The U.S. dollar strengthened against nearly every other major currency as U.S. Treasury Yields rise. Federal Reserve representative Neel Kashkari said that he expects another rate hike this year, which bolstered bullish sentiment for the dollar, and the greenback risks rising even higher.
On Wednesday, the main focus was on the report on durable goods orders in the United States. This is considered an important report as it provides an assessment of both consumer demand and the state of the industrial sector. Regarding the latter, the data is quite contradictory, as regional industrial indices show opposite dynamics. For instance, the Richmond Fed Manufacturing Activity index increased from -7 in August to 5 in September, significantly exceeding forecasts, while the Dallas Fed Index declined from -17.2 to -18.1, and the Philadelphia Fed Index plummeted from +12 to -13.5.
Towards the end of the week, the U.S. will release several important reports so volatility may gradually increase. Market participants will keep an eye on the third revision of Gross Domestic Product for the second quarter, the US weekly Jobless Claims report due on Thursday. On Friday, the Core Personal Consumption Expenditure (PCE) Price Index will be in the spotlight. Market participants will be adjusting their expectations regarding the Fed's interest rate, but in any case, the US dollar is still the market favorite.
USD/CAD
There were two factors behind the Canadian dollar appreciation last week: stronger-than-expected inflation data, increasing the chances of further rate hikes by the Bank of Canada, and rising oil prices, which attracted more investors wanting to buy Canadian stocks and led to higher demand for the loonie.
Currently, money markets see a 93% chance for a quarter point rate hike from the Bank of Canada in January. However, if the upcoming inflation report, to be published on October 17th, shows stable inflation once again, the decision to raise rates could be made at the nearest meeting on October 25th. The market is taking this possibility into account, which is narrowing spreads between Canadian and U.S. bonds, contributing to increased interest in CAD.
Due to this week's light economic calendar, volatility stoking news will come from the United States.
The net short CAD position increased by 481 million to -3.571 billion during the reporting week, indicating firm bearish speculative positioning. The price is trying to turn downwards, as one of the factors, namely the state of the stock markets, has shifted in favor of Canada. There are several reasons for this, but none of them appear to be long-term, so a bearish reversal is not yet an obvious scenario.
CFTC reports indicate that investors have turned increasingly bearish on the CAD, which is a long-term factor, while the current market conditions favor longs in the CAD in the short term. It remains unclear as to which of these trends will prevail as the market needs new data. For now, it is best to assume that the lower band at 1.3320/40 could be tested if short-term factors continue to develop. The upper band of the range is at 1.3660/90, and there is currently a low chance of breaking out of this range.
USD/JPY
The Bank of Japan kept its yield curve control unchanged, as widely expected. The policy interest rate is held at -0.1%, and the 10-year JGB yield was kept at around 0%. It is allowed to fluctuate in a range of around plus and minus 0.50% and an upper limit at 1.0%.

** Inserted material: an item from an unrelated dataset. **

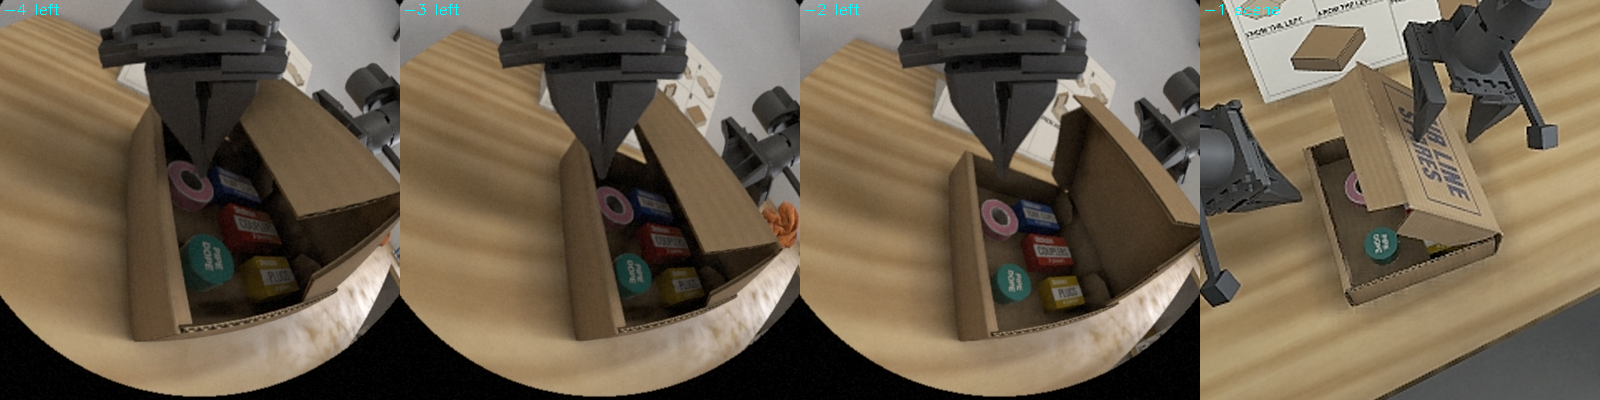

The USD/JPY pair rose after Bank of Japan Governor Kazuo Ueda's press conference. Ueda did not say anything to support the idea that policy changes might occur at the next meeting on October 31st. He mentioned that Japan is not in a situation where the central bank can see the country reaching its inflation target, and the distance to ending negative rates hasn't changed significantly. He reiterated that the BOJ is prioritizing the risk of taking premature measures.
The market drew an obvious conclusion from Ueda's words - as long as everything is working, the Bank won't make any changes. While there are factors in favor of exiting Yield Curve Control (YCC), the greater concern is ruining something with premature steps.
The minutes of the BOJ's July meeting showed that many members agreed the central bank must keep interest rates ultra-low for now, while one member thinks an assessment of reaching the target can be made in the first quarter of 2024. In other words, the first quarter will only involve an assessment of the target, with no mention of any concrete steps.
Therefore, it should be assumed that the BoJ will not take any action in the foreseeable future. This is clearly a dovish stance that negates hints that were made earlier, and as a result, the situation reverts to what it was before - the yen is under pressure and gradually weakening in anticipation of new data.
The net short JPY position increased by another 201 million to -8.59 billion during the reporting week. Speculative positioning remains bearish, but the price has lost momentum and currently lacks direction.
The weak movement is due to the dollar's dominance in this pair, which is overshadowed by the stability of the Japanese stock market, which looks much better than the U.S. stock market. However, this situation may not last long. At the moment, the pair is trading near the upper band of the bullish channel, and the chances of further rising towards the 151.91 peak still appear higher than a deep correction. Unless the BOJ clearly signals readiness for active measures, the pair is unlikely to experience a significant downward move, except perhaps through currency interventions.